Background information
- Origin: Garden Grove, California, United States
- Genres: Ska punk, indie rock
- Occupations: Musician, songwriter
- Instruments: Vocals, trumpet, guitar, keyboard
- Years active: 1993–present
- Labels: Mojo, Jive, At the Helm, Records from Another Place

= Scott Klopfenstein =

Scott Allen Klopfenstein is an American musician and a member of the band Reel Big Fish. He sings and plays trumpet, guitar, and keyboard.

Before joining Reel Big Fish, Klopfenstein played trumpet in Nuckle Brothers and trumpet and vocals in The Scholars. He briefly headed a side project called Pal with fellow former Scholars member Jesse Wilder, but then started The Littlest Man Band, which featured Dan Regan from Reel Big Fish, Vincent Walker from Suburban Legends, and three members of The Scholars. Reel Big Fish and The Littlest Man Band have performed at the same venues.

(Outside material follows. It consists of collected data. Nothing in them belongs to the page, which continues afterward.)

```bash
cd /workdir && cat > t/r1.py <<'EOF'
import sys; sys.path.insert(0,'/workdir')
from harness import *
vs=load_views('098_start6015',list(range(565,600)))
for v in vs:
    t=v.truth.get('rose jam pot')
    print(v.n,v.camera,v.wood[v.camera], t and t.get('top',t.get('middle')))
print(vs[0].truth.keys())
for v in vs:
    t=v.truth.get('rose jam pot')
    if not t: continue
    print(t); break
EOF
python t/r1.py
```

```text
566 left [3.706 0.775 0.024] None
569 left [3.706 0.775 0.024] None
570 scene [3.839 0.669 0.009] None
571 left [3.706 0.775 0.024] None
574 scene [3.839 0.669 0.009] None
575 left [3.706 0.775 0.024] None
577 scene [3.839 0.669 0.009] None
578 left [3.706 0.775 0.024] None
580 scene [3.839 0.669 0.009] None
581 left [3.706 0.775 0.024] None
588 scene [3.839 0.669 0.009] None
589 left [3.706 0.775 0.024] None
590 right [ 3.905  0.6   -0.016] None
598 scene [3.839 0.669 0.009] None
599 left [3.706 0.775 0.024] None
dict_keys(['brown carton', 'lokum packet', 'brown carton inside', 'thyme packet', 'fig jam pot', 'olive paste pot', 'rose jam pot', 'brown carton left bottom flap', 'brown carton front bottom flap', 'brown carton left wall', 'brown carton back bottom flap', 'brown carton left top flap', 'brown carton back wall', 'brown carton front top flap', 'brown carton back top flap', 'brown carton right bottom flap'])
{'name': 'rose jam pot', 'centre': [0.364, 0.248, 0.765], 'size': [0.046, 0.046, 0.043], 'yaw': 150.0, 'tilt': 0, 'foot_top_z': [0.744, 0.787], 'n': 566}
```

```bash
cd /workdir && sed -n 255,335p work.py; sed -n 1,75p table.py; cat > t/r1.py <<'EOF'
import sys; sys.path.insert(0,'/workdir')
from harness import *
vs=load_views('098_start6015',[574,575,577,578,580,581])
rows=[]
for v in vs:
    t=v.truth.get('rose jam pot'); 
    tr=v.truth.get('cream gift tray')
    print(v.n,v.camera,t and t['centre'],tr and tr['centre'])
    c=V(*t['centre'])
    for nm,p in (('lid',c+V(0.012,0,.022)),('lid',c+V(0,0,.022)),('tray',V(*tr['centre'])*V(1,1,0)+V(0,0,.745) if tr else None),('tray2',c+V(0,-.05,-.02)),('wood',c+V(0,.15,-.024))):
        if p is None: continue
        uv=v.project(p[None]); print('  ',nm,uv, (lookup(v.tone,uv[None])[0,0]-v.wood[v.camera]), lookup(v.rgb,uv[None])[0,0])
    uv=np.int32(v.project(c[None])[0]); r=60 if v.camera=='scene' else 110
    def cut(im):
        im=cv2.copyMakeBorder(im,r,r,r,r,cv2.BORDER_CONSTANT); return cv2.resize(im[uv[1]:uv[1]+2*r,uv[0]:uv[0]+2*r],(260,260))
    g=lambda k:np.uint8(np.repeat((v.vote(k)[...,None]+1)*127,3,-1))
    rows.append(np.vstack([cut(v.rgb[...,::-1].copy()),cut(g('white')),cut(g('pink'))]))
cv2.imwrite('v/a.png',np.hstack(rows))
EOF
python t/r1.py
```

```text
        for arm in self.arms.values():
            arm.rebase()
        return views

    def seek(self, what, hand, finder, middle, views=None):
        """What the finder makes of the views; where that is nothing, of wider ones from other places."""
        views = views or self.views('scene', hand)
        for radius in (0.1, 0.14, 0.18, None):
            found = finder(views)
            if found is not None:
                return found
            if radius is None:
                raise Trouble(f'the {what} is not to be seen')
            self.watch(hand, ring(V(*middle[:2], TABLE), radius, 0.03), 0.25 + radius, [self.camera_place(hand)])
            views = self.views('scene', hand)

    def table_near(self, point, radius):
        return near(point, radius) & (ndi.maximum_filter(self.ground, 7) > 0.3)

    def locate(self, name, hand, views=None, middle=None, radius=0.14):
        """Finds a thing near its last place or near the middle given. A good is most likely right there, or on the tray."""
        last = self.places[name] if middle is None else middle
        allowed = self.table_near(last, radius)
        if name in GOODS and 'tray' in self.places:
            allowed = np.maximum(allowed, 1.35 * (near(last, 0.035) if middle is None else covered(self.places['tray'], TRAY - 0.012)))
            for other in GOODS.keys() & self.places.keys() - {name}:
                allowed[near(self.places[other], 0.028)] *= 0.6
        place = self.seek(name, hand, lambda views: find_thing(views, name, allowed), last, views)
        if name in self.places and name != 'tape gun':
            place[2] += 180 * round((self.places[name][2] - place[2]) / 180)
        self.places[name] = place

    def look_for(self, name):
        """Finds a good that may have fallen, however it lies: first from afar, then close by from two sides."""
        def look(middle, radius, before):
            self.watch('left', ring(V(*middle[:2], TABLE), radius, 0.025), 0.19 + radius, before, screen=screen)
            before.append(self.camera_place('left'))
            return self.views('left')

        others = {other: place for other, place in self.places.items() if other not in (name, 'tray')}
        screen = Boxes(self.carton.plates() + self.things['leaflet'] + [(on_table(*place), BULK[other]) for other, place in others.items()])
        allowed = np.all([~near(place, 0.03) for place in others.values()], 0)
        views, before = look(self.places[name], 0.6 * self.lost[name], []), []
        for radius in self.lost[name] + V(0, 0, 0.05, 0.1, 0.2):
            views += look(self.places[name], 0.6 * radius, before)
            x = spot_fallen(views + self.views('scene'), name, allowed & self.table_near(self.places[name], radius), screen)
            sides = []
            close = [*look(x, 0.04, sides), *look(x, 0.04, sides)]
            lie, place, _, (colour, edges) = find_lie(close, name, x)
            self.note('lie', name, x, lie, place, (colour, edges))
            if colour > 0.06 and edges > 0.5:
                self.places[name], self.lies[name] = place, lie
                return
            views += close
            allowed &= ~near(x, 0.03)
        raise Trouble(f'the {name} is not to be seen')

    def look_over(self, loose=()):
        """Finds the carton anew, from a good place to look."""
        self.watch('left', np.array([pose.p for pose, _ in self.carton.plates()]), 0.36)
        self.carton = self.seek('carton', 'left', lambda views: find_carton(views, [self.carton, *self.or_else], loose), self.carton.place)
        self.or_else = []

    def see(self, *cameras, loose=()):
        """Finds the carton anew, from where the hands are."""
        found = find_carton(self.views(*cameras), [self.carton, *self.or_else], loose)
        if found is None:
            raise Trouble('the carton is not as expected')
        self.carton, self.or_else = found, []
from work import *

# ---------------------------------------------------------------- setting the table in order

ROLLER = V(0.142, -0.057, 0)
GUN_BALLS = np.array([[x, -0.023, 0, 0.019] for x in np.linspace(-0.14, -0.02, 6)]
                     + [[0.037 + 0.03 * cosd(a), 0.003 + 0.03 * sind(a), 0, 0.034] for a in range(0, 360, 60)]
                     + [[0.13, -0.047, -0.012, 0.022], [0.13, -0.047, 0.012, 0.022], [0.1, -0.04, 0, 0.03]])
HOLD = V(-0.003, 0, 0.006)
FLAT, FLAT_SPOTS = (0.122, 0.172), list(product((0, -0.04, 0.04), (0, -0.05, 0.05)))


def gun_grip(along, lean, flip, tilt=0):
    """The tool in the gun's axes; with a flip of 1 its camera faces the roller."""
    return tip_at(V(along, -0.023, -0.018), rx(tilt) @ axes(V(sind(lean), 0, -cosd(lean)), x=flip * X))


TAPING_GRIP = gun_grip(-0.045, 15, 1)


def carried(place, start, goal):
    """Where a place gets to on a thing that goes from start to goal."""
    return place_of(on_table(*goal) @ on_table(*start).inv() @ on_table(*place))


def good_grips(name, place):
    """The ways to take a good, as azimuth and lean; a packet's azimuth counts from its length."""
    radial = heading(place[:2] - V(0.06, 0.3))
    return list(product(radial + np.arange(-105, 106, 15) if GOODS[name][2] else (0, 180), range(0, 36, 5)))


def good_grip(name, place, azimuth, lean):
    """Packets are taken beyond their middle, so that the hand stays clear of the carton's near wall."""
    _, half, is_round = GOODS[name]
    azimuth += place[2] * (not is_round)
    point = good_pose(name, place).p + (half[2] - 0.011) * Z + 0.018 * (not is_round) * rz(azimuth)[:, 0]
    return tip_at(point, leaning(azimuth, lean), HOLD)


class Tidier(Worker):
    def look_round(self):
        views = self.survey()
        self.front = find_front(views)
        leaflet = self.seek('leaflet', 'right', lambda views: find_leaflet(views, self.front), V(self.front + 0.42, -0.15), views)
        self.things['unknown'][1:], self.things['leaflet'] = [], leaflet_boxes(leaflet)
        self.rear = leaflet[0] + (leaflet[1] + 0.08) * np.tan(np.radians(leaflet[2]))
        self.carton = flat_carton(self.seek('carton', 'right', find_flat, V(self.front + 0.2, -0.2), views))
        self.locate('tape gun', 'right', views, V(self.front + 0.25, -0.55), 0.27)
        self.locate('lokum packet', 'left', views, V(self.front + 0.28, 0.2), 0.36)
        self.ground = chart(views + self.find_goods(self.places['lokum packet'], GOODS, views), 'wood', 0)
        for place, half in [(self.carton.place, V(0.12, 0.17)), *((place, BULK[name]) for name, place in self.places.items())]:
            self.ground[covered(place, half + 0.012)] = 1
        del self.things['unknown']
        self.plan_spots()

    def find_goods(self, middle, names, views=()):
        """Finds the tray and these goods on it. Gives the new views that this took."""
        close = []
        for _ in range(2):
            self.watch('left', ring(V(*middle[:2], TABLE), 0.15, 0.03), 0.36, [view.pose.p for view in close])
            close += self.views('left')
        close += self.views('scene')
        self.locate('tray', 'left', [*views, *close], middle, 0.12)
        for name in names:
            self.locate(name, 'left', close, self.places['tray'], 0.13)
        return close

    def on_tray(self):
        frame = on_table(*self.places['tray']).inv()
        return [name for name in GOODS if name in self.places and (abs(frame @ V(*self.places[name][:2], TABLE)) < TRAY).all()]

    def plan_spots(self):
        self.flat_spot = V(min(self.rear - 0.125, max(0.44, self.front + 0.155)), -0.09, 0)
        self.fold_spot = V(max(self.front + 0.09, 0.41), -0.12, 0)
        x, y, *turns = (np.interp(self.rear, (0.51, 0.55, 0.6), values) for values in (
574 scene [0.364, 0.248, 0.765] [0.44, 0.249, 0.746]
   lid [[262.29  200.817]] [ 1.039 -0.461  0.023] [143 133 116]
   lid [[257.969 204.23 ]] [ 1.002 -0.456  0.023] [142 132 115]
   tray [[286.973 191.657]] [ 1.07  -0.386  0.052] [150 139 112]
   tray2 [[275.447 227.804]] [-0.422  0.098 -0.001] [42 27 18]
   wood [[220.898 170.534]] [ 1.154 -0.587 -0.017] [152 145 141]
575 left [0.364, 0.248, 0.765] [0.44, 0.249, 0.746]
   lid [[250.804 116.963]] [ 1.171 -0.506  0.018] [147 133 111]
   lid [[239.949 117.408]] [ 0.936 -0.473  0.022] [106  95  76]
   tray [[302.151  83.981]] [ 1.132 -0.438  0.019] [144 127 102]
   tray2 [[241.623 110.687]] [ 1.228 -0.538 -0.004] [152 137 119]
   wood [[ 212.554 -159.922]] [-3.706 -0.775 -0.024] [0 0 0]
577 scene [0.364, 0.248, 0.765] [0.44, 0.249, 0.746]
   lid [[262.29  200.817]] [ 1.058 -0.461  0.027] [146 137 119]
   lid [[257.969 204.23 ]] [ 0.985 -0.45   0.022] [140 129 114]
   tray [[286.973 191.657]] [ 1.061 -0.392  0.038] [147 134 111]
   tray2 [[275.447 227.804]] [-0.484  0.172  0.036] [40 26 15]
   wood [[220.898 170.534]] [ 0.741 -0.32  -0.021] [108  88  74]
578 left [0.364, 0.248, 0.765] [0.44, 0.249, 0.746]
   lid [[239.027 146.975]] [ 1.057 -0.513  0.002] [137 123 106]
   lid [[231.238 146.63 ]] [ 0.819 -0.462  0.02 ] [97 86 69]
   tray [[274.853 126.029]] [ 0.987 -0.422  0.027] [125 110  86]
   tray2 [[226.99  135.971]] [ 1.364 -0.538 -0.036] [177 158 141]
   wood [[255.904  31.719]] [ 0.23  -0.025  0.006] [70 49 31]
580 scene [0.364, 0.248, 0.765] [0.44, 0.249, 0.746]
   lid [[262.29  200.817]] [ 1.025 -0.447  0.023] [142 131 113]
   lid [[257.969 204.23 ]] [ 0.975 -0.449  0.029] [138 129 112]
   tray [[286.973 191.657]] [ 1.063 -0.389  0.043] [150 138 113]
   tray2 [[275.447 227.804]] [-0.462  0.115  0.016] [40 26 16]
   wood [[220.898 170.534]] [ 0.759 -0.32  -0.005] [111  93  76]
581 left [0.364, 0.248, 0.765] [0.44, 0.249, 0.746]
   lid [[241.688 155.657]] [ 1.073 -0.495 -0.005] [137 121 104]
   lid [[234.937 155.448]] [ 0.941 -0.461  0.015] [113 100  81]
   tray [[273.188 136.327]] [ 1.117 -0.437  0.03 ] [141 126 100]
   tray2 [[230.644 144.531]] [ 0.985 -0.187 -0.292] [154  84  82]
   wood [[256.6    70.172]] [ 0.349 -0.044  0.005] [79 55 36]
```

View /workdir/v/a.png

In 2005, Klopfenstein moved to New York City to live with his fiancée. In September, he was diagnosed with Guillain–Barré syndrome while touring New Zealand with Reel Big Fish. Klopfenstein was hospitalized immediately, and sent home to New York to recover. He rejoined the band for a New Year's Eve concert that year. While touring in Europe, Klopfenstein relapsed and was flown home from Amsterdam, unable to finish the rest of the tour. He subsequently returned to the band's lineup.

In September 2006, Klopfenstein married his fiancée, whom he has known since high school. In 2008, he played trumpet on the Less Than Jake album GNV FLA.

Klopfenstein retired from Reel Big Fish at the end of 2011, before the birth of his first child.

In concert, Klopfenstein often interacted with the audience and participated in banter with Barrett.

In 2021, Klopfenstein starred in the video for We Are the Union's single, "Make It Easy".

In 2026, Klopfenstein was revealed to have returned to Reel Big Fish.

==Discography==
===With Reel Big Fish===
- Turn the Radio Off (1996)
- Why Do They Rock So Hard? (1998)
- Cheer Up! (2002)
- We're Not Happy 'til You're Not Happy (2005)
- Our Live Album Is Better than Your Live Album (2006)
- Duet All Night Long (2007)
- Monkeys for Nothin' and the Chimps for Free (2007)
- Fame, Fortune and Fornication (2009)
- A Best of Us for the Rest of Us (2010)

===With The Littlest Man Band===
- Better Book Ends (2004)

===Solo===
- Welcome to New York/The Hilarious (2019)
- Average Man (2020)
- Islands in the Stream (2021)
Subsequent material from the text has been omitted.